By Isabel MacDonald, TheStar.com
Academics, authors and activists from around the world are proposing a bold solution to the shortfall
Nearly seven months after a devastating earthquake killed upwards of 250,000 people in Haiti, UN special envoy to Haiti Bill Clinton told Associated Press on Aug. 6 that international donors have yet to make good on their promises of billions of dollars to help the country rebuild.
Haiti’s rebuilding could cost $14 billion, according to a recent Inter-American Development Bank study. Yet only “five countries — Brazil, Norway, Australia, Colombia and Estonia — have so far provided $506 million, less than 10 per cent of the $5.3 billion pledged for Haiti at a March donors’ conference,” according to an Aug. 6 AP article.
Today, dozens of leading academics, authors and activists from around the world proposed a bold solution to this desperate financial shortfall.
Why not reimburse Haiti for the illegitimate “independence debt” it paid France?
In an open letter to French president Nicolas Sarkozy published today in the French national daily newspaper Liberation, 90 leading academics, authors, journalists and human rights activists from around the world urged the French government to pay Haiti back for the 90 million gold francs Haitians were forced to pay as a price for their independence.
There are “powerful arguments in favour of the restitution of the French debt,” as Harvard medical professor Paul Farmer (who was recently appointed deputy UN special envoy to Haiti) pointed out in his testimony at the 2003 hearings in France on the independence debt.
This historic payment was patently illegitimate, and, on several different scores, it was also illegal, according to a 2009 paper produced by the Institute for Justice & Democracy in Haiti.
Prior to independence, St. Dominique — the country that is now Haiti — was France’s most profitable colony, thanks in no small part to its particularly brutal system of slavery. In 1791, the slaves revolted, and in 1804, after defeating Napoleon’s armies, founded the world’s first black republic.
Following Haiti’s independence, former French slave owners submitted detailed tabulations of their losses to the French government, with line items for each of “their” slaves that had been “lost” with Haitian independence. In 1825, French King Charles X demanded that Haiti pay an “independence debt” to compensate former colonists for the slaves who won their freedom in the Haitian revolution. With warships stationed along the Haitian coast backing up the French demand, France insisted that Haiti pay its former colonizer 150 million gold francs — 10 times the fledgling black nation’s total annual revenues.
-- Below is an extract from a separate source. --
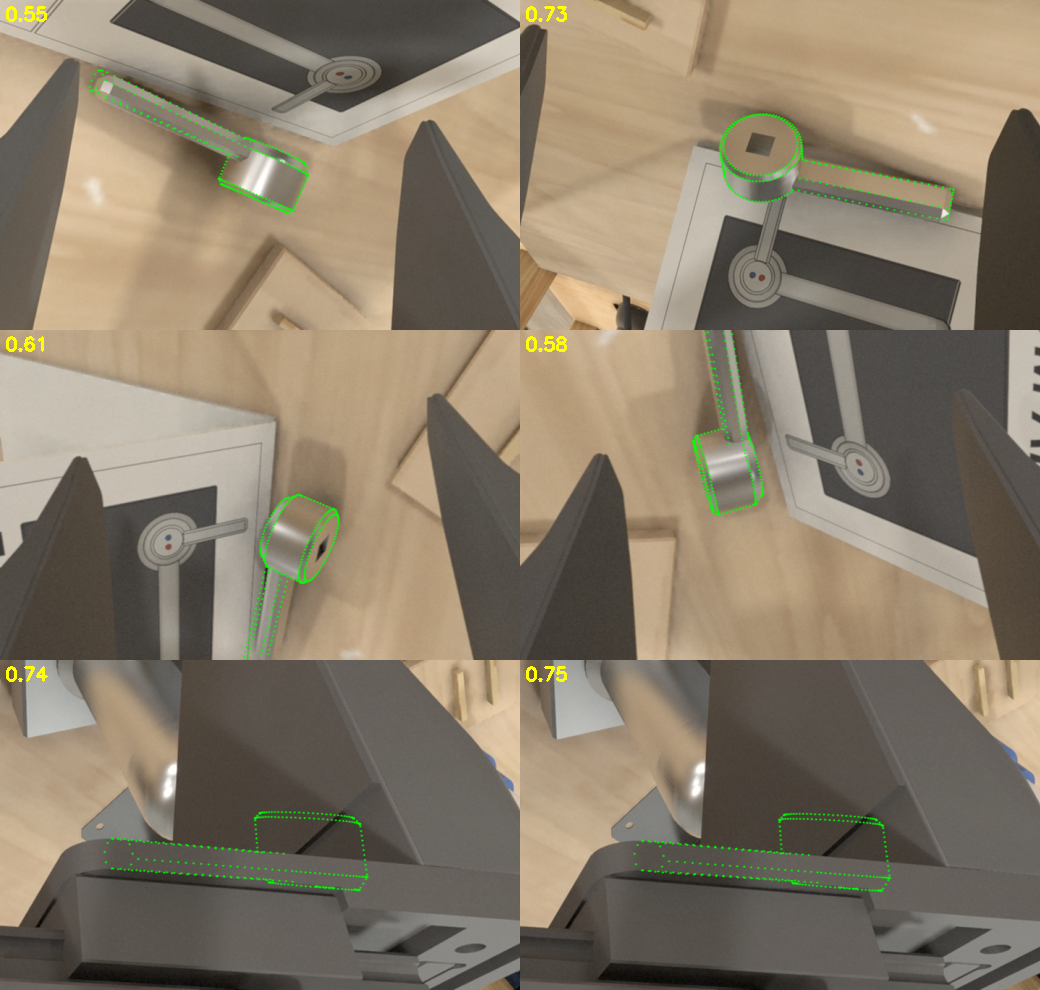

Under threat of a French military invasion that aimed at the re-enslavement of the population, the Haitian government had little choice but to agree to pay. Haiti’s government was also forced to finance the debt through loans from a single French bank, which capitalized on its monopoly by gouging Haiti with exorbitant interest rates and fees.
The original sum of the indemnity was subsequently reduced, but Haiti still disbursed 90 million gold francs to France. This second price the French exacted for the independence Haitians had won in battle was, even in 1825, not lawful. When the original indemnity was imposed by the French king, the slave trade was technically illegal; such a transaction exchanging cash for human lives valued as slave labour represented a gross violation of both French and international laws.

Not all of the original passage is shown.